US firefighters get grip on Colorado fire

Firefighters said they have contained 45 percent of a deadly blaze that has left hundreds homeless in Colorado, as President Barack Obama again hailed their efforts.

Obama used his weekly radio address to urge Americans to support emergency workers like those tackling the week-old Waldo Canyon blaze, which has killed two people and destroyed 347 homes in the state's second largest city.

"It's important that we remember what they do each and every single day, and that we continue to provide support to our first responders, our emergency management folks, our firefighters, our military," said Obama, a day after visting the devastated area around Colorado Springs himself.

Four military C-130 planes equipped as fire-fighting air tankers were due to join four others already helping douse the flames, and a battery of other aircraft and fire trucks battling the blaze, the US military said.

On the ground, fire incident commander Rich Harvey said the degree of fire containment had risen to 45 percent, from 30 percent overnight, while warning that conditions remain difficult.

"It's hotter today than normal even though it's cooler than yesterday. The fact of the matter is that it is still a danger out there in terms of fire," Harvey told an afternoon media briefing.

The progress was thanks to nearly 1,300 fire fighters as well as 93 engines and 10 helicopters working around the clock, he said. Cost to put out the blaze stood at $6.9 million as of Saturday.

Crews have been searching for human remains in the ashes of homes destroyed by the Waldo Canyon fire, which spread into the outskirts of Colorado Springs earlier this week.

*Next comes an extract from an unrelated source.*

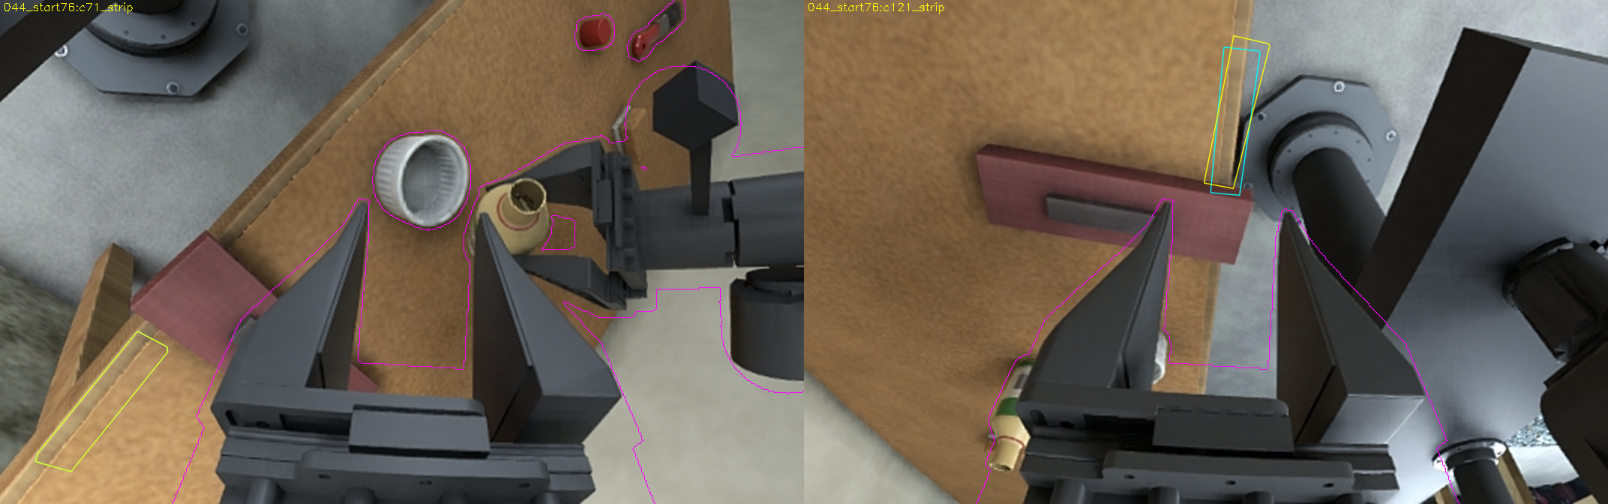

The inferno has forced some 36,000 residents to evacuate, and left at least two people dead, according to officials.

Obama visited Colorado on Friday for a firsthand look at the devastation and firefighting operations, praising the "courage and determination and professionalism" of those tackling the blaze.

Ahead of his trip, Obama issued a disaster declaration that releases federal emergency funds.

Residents hit by the blaze got a hand Saturday when local officials opened a disaster recovery center where victims have a central location to file insurance claims or just talk to counselors.

In an effort to help people who lost everything when their homes completely burned, local groups planned a concert on July 4th, America's Independence Day holiday. The concert will feature the Colorado Springs Philharmonic orchestra.

Meanwhile bus tours of the ravaged areas are being organized for residents on Sunday, to allow them to see their homes.

"One of the things very important to them is that they get back to see their property," although residents won't be able to get out and look closely because the area remains dangerous, said Colorado Springs mayoral aide Steve Cox.

The blaze forced the evacuation of the nearby US Air Force Academy, where cadets joined fire crews in protecting their barracks and other buildings as the fire swallowed 10 acres of the academy's land.

Summer wildfires are common in the mountains of arid Colorado but rarely burst into residential areas, as the Waldo Canyon Fire did earlier this week. It is not yet known what sparked the blaze.

Record high temperatures, extremely low humidity and wind gusts of up to 60 miles (100 kilometers) an hour have fueled fires across the American West, where an unusually mild and dry winter left widespread tinder-like conditions.